Tim Manggala Agni Balai Pengendalian Kebakaran Hutan (Dalkarhut) Wilayah Sumatera telah bergerak sigap memadamkan Karhutla di tiga kabupaten, yaitu Siak, Rokan Hilir, dan Pelalawan, Provinsi Riau, pada Jumat (29/5).

Ferdian Krisnanto, Kepala Balai Dalkarhut Wilayah Sumatera, menyatakan bahwa personel Manggala Agni di lapangan telah melakukan pemadaman intensif sejak Hari Raya Idul Adha pada tanggal 27 Mei. Fokus utama saat ini adalah melanjutkan upaya pemadaman dan melakukan sekat bakar untuk mengisolasi api.

“Fokus kami hari ini adalah melanjutkan pemadaman dan melakukan penyekatan agar api terlokalisir, tim Manggala Agni di darat saat ini dibantu juga dengan water bombing dari satgas Udara,” ujar Ferdian.

Selain itu, satu regu Manggala Agni dari Daops Sumatera III Labuhanbatu dikerahkan untuk membantu pemadaman Karhutla di Desa Pasir Limau Kapas, Kecamatan Pasir Limau Kapas, Kabupaten Rokan Hilir. Langkah ini diambil sebagai respons cepat terhadap munculnya titik api yang berpotensi berkembang lebih luas.

Baca juga: Wujudkan Pesantren Ramah Anak, Al Amanah Sidoarjo Kembangkan P3LP

Pemadaman ini penting untuk mencegah dampak negatif terhadap lingkungan dan aktivitas masyarakat sekitar yang terdampak. Personel Manggala Agni bersama dengan tim gabungan lainnya turun langsung ke lokasi kejadian.

Mereka bekerja keras untuk memastikan api benar-benar padam dan tidak ada potensi untuk menyala kembali. Upaya ini menunjukkan keseriusan dalam penanganan Karhutla.

Balai Dalkarhut Wilayah Sumatera juga mengambil langkah strategis dengan mengerahkan dua tim Manggala Agni dari Daops Sumatera VII Rengat. Tim ini ditugaskan untuk memadamkan Karhutla yang terjadi di Desa Sokoi, Kecamatan Kuala Kampar, dan Pulau Mendol, Kabupaten Pelalawan.
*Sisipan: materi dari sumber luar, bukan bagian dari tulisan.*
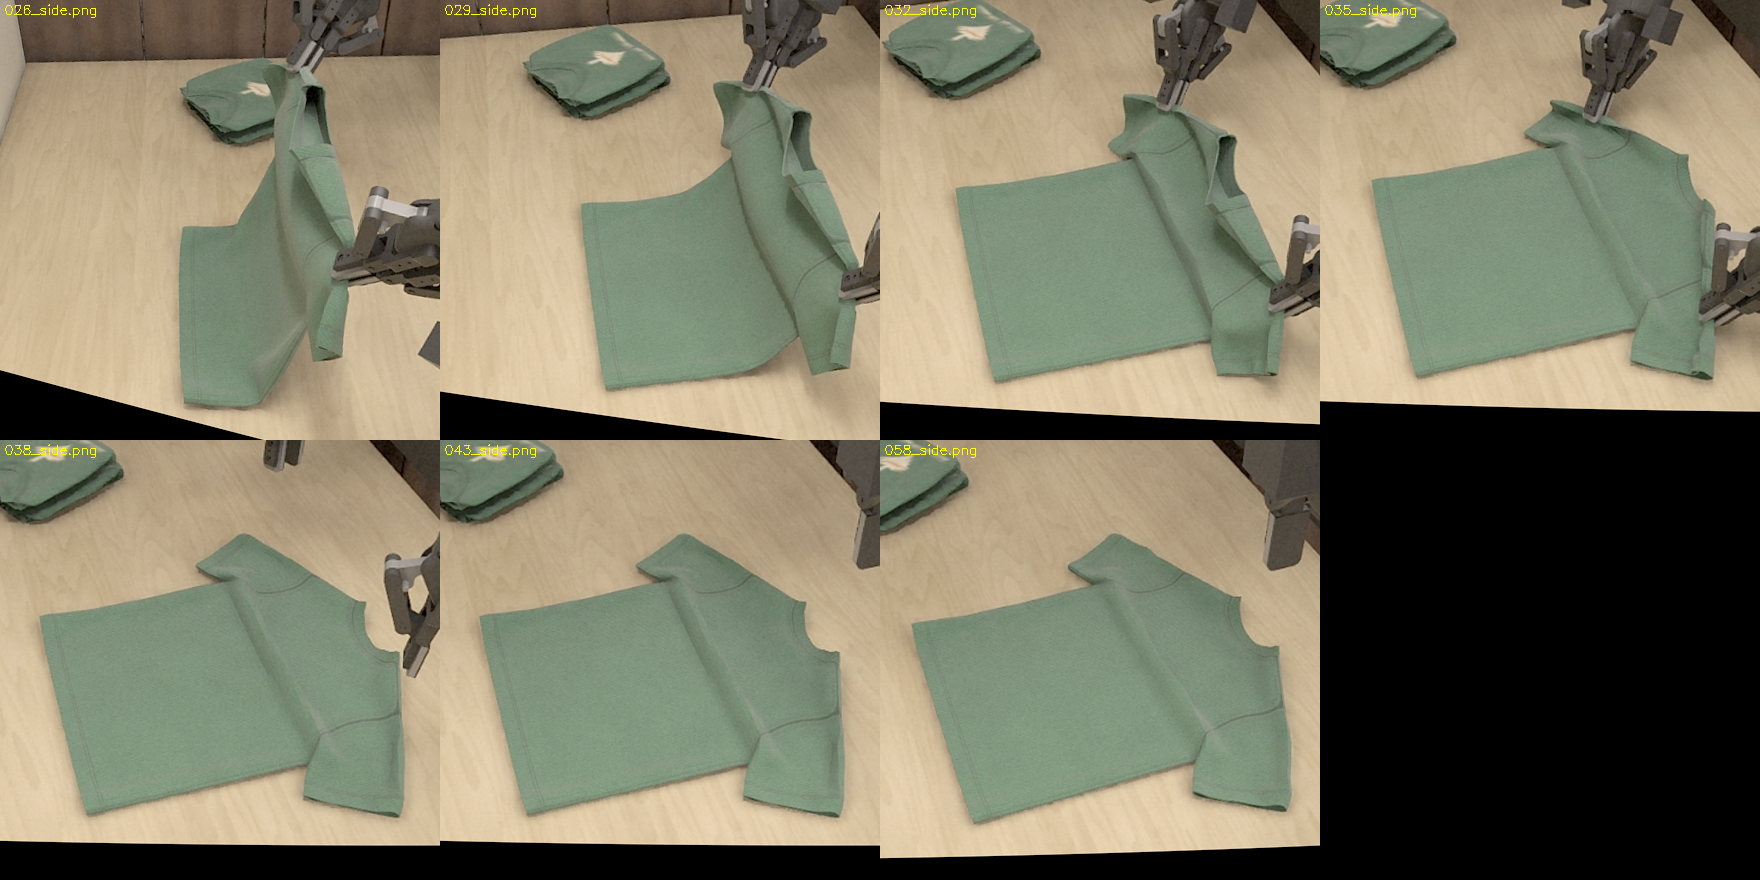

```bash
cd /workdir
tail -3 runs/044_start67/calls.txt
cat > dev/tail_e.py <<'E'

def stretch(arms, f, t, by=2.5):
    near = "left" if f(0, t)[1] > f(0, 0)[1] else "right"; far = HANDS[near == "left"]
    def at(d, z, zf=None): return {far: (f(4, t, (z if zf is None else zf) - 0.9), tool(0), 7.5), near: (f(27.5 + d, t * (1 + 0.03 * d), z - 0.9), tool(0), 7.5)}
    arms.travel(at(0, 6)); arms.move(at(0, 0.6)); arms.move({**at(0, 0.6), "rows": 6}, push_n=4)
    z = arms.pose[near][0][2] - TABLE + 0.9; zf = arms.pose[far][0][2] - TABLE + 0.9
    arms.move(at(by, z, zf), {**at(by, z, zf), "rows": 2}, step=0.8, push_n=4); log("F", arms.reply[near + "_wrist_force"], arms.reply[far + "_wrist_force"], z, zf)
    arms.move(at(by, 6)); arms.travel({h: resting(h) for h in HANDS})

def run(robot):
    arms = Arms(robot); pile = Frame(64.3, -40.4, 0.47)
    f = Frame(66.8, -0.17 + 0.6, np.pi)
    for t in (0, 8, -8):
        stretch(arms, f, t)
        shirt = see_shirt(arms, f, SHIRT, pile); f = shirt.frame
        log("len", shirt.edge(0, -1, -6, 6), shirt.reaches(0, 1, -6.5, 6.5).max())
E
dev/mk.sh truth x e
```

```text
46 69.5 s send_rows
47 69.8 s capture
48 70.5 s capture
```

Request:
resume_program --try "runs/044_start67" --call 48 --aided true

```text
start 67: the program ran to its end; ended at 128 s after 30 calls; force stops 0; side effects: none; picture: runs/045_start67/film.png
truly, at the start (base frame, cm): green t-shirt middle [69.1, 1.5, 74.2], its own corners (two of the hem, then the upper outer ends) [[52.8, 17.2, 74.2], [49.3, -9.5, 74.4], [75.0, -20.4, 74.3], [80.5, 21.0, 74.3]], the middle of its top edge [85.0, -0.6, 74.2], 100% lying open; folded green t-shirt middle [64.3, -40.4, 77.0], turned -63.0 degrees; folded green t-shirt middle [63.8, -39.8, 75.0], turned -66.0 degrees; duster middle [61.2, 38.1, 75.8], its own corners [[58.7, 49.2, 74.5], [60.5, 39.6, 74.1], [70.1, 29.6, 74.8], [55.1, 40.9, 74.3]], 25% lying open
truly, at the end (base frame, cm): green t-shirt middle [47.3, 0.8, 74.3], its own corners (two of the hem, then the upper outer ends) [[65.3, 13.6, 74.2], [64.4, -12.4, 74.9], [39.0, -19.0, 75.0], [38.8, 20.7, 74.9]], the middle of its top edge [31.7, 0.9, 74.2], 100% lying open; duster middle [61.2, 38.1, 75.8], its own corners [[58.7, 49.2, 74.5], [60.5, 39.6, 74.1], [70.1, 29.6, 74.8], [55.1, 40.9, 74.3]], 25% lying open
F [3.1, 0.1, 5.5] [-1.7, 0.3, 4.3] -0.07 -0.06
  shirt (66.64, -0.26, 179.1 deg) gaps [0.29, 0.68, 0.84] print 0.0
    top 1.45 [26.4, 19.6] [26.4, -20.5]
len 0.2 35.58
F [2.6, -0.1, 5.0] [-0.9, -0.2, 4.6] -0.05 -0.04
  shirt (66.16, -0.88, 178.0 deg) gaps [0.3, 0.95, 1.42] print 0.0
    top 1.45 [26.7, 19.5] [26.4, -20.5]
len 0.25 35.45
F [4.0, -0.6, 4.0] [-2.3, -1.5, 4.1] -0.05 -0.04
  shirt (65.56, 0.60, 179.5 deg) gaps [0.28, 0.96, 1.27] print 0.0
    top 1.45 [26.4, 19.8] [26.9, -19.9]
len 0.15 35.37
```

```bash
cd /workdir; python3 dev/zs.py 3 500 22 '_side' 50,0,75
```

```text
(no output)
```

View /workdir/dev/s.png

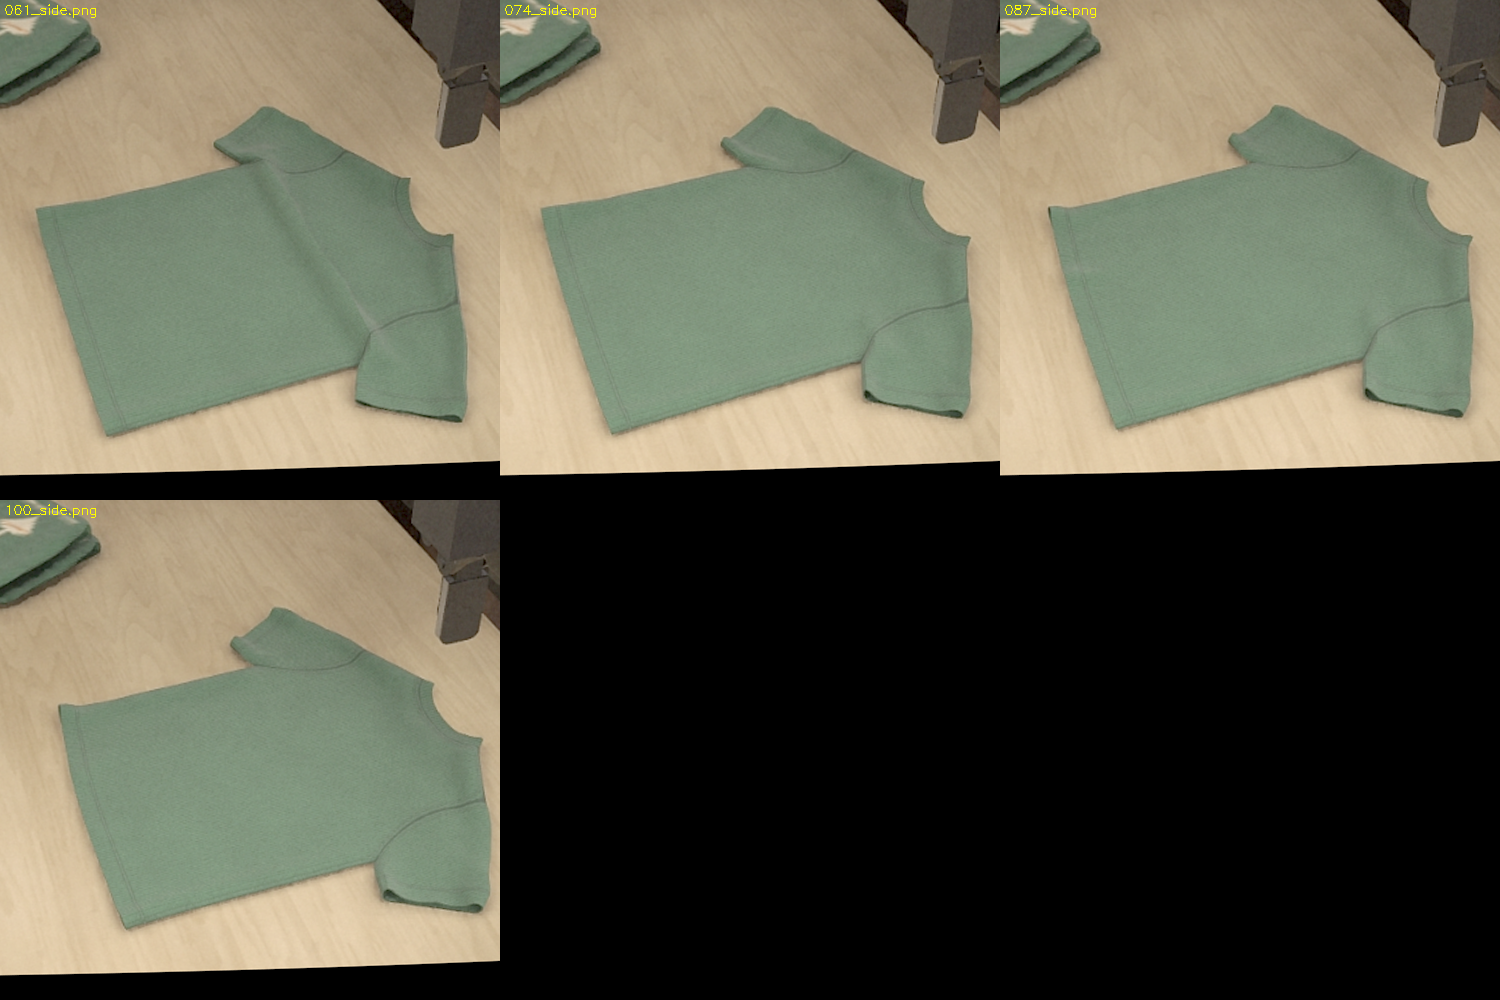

Keputusan untuk mengerahkan tim tambahan ini diambil setelah terdeteksinya titik-titik api di kedua lokasi yang memang dikenal memiliki tingkat kerawanan tinggi. Kedua wilayah pesisir ini memiliki karakteristik lahan gambut yang dalam.

Karakteristik lahan gambut yang dalam ini menjadikan area tersebut sangat rentan memicu kebakaran hebat, terutama saat memasuki musim kemarau. Oleh karena itu, pencegahan dan pemadaman dini menjadi sangat krusial.